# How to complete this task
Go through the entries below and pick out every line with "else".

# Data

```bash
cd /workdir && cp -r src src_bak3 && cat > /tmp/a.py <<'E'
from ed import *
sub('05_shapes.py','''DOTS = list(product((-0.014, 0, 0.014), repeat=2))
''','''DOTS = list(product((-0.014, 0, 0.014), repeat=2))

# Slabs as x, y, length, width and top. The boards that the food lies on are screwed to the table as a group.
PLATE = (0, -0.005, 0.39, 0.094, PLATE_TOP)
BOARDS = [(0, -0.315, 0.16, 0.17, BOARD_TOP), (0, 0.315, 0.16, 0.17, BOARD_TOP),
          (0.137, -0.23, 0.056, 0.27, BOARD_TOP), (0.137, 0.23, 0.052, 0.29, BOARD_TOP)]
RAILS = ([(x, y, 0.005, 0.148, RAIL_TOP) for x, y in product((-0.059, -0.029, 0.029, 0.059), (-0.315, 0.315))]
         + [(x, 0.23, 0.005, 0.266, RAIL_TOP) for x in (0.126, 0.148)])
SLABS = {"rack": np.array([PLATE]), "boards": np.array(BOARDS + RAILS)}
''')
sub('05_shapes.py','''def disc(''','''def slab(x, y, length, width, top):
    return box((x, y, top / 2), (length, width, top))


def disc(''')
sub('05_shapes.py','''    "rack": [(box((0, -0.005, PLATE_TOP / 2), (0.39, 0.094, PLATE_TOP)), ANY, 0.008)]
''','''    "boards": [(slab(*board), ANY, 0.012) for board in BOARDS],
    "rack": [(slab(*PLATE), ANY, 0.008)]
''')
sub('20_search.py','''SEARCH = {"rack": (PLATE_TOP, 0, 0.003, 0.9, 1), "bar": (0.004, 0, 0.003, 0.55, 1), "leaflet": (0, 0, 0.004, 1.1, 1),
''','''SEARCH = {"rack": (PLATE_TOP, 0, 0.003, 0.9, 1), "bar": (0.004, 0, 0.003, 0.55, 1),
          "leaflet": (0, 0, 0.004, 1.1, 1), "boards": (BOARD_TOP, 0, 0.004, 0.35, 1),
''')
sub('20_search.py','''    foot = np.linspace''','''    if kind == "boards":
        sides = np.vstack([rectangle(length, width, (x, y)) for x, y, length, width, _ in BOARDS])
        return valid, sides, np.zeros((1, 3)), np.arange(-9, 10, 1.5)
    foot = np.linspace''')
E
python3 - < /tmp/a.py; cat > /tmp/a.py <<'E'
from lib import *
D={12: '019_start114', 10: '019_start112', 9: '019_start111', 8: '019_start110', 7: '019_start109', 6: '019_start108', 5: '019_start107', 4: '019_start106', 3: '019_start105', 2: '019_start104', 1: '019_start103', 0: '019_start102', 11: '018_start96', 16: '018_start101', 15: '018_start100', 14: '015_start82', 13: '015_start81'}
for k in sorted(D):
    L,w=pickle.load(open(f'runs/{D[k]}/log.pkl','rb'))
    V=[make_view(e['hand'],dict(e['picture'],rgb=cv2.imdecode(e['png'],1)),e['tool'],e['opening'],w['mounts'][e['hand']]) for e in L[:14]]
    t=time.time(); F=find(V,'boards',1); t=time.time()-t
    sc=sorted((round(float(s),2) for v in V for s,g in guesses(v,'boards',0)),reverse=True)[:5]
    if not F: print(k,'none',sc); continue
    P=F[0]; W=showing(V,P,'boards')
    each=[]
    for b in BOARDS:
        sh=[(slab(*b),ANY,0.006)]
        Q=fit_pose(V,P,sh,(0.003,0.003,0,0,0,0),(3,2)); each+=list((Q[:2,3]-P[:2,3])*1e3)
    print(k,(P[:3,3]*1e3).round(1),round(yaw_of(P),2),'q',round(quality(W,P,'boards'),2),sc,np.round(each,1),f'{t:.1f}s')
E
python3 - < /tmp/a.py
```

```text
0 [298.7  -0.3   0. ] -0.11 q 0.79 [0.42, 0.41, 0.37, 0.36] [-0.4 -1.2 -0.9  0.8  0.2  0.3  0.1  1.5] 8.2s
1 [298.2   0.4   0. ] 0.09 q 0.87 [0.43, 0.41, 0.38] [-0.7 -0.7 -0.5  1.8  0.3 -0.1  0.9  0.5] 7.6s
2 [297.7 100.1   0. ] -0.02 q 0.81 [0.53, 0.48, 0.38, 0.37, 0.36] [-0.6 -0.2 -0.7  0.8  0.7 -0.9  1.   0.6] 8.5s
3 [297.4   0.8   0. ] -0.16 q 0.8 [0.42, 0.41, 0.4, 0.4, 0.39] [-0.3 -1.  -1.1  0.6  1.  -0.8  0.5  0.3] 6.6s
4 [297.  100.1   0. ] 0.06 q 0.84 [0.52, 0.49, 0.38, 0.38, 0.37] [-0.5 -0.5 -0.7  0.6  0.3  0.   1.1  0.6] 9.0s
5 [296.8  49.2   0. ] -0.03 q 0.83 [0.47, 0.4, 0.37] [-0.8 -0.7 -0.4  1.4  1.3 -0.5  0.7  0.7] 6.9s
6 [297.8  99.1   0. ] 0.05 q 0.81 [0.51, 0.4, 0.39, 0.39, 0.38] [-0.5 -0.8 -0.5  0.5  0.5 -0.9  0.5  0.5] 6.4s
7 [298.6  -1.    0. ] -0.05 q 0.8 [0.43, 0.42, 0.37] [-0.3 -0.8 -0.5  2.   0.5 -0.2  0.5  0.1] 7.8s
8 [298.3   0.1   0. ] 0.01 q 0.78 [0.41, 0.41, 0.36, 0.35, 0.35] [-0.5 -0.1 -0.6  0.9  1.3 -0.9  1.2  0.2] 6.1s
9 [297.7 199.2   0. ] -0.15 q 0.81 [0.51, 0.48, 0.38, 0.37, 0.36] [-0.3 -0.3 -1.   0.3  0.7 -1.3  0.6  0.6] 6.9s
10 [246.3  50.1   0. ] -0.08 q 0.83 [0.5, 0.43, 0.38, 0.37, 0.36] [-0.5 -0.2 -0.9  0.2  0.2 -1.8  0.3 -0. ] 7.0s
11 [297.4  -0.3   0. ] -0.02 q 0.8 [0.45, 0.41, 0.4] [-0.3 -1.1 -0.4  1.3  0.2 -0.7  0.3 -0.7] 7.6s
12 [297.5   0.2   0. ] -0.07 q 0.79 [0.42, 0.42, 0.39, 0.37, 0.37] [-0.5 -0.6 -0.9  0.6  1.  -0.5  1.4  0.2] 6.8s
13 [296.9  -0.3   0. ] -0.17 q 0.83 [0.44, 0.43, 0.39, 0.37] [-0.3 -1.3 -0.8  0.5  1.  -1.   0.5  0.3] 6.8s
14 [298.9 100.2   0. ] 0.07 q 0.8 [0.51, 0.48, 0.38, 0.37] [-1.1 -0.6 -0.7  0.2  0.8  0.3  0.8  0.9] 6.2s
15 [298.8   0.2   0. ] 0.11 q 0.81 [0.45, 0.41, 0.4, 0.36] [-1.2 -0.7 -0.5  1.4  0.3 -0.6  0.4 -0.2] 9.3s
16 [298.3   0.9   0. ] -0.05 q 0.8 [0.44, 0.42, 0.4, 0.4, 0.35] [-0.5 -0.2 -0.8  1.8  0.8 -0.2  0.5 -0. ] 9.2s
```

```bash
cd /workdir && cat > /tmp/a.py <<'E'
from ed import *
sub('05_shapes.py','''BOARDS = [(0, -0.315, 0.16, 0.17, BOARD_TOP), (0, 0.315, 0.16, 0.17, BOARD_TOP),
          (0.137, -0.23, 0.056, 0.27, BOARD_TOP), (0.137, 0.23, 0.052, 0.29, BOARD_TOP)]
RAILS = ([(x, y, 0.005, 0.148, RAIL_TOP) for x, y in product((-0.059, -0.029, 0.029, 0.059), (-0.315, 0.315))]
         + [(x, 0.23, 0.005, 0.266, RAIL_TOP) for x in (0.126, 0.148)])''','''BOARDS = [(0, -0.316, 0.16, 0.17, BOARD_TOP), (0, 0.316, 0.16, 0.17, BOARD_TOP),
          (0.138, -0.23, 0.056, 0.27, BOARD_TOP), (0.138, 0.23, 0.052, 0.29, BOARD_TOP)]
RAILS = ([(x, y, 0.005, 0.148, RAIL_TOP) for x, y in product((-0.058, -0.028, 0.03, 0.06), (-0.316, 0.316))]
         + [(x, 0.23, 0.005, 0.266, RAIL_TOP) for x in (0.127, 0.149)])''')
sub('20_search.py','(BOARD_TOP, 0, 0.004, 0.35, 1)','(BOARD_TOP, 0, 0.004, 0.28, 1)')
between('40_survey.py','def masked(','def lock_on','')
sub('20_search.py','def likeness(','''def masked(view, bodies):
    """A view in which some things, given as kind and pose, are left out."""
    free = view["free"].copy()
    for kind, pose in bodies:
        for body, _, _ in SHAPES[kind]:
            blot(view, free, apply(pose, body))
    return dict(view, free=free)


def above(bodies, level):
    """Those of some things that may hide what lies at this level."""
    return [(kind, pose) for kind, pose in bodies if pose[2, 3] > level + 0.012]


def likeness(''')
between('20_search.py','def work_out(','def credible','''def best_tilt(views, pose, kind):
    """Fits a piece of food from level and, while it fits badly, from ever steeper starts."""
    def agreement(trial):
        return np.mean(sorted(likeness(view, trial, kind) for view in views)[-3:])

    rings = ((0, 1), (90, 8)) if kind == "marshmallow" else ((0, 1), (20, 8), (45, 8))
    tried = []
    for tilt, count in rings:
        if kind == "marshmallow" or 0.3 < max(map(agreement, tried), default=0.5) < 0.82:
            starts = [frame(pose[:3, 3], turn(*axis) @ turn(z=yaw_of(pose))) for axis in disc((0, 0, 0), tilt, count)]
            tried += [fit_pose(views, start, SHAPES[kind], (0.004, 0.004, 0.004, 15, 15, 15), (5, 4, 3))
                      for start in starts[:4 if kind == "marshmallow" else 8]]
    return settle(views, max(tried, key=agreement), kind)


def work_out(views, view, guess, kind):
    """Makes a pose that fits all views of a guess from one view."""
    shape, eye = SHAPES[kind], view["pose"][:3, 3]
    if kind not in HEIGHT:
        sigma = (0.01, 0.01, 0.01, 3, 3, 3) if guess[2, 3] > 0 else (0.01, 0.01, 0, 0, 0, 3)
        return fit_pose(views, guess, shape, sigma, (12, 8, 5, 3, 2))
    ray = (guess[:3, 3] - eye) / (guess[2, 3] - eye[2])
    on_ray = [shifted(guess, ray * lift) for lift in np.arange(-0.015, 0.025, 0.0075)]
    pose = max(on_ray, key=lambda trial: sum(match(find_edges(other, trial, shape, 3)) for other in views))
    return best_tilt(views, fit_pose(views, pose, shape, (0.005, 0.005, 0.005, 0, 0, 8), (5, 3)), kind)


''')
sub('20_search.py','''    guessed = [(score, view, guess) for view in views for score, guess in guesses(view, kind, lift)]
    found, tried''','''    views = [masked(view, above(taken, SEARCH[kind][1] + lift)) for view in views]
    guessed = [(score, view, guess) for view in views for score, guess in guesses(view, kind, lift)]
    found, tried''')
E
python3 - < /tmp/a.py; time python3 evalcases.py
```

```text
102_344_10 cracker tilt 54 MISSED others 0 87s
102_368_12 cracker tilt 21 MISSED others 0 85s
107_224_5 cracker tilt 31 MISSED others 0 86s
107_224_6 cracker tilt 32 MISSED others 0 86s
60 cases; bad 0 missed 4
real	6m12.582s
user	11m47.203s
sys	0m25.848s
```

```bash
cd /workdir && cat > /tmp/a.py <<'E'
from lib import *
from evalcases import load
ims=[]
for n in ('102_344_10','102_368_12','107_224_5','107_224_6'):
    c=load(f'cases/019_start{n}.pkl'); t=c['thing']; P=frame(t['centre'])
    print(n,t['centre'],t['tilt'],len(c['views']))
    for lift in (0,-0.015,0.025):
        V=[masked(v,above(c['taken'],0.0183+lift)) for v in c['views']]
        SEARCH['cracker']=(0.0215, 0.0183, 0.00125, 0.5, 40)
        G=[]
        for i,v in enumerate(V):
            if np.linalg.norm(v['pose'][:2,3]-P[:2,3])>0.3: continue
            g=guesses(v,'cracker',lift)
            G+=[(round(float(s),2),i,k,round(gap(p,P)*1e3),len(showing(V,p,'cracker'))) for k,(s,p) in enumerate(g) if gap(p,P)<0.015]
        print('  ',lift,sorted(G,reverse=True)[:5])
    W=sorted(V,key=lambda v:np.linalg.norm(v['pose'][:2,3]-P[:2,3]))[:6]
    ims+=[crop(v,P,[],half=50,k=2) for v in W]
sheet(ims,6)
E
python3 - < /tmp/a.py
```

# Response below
    rings = ((0, 1), (90, 8)) if kind == "marshmallow" else ((0, 1), (20, 8), (45, 8))
                      for start in starts[:4 if kind == "marshmallow" else 8]]
        sigma = (0.01, 0.01, 0.01, 3, 3, 3) if guess[2, 3] > 0 else (0.01, 0.01, 0, 0, 0, 3)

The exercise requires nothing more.